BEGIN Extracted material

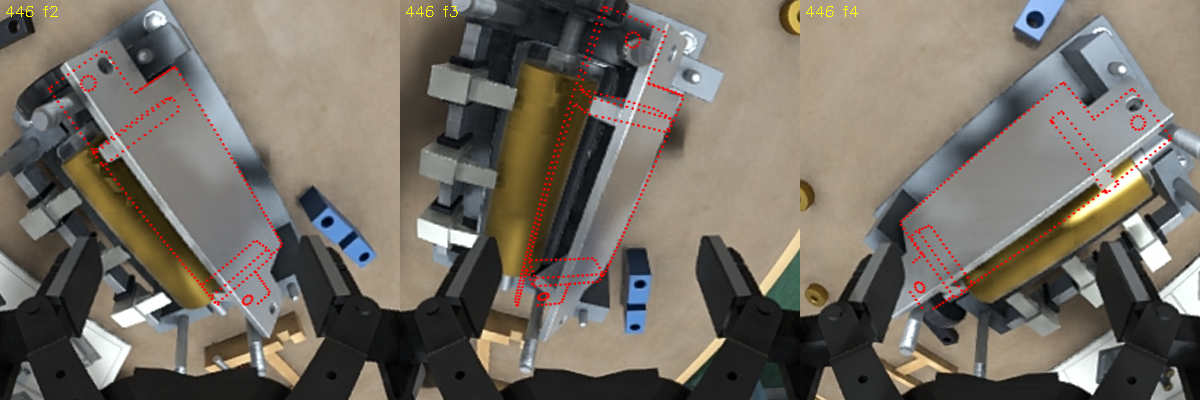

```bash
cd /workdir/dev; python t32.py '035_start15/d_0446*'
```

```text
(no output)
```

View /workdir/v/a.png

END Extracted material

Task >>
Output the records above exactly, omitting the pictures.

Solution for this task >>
```bash
cd /workdir/dev; python t32.py '035_start15/d_0446*'
```

```text
(no output)
```

View /workdir/v/a.png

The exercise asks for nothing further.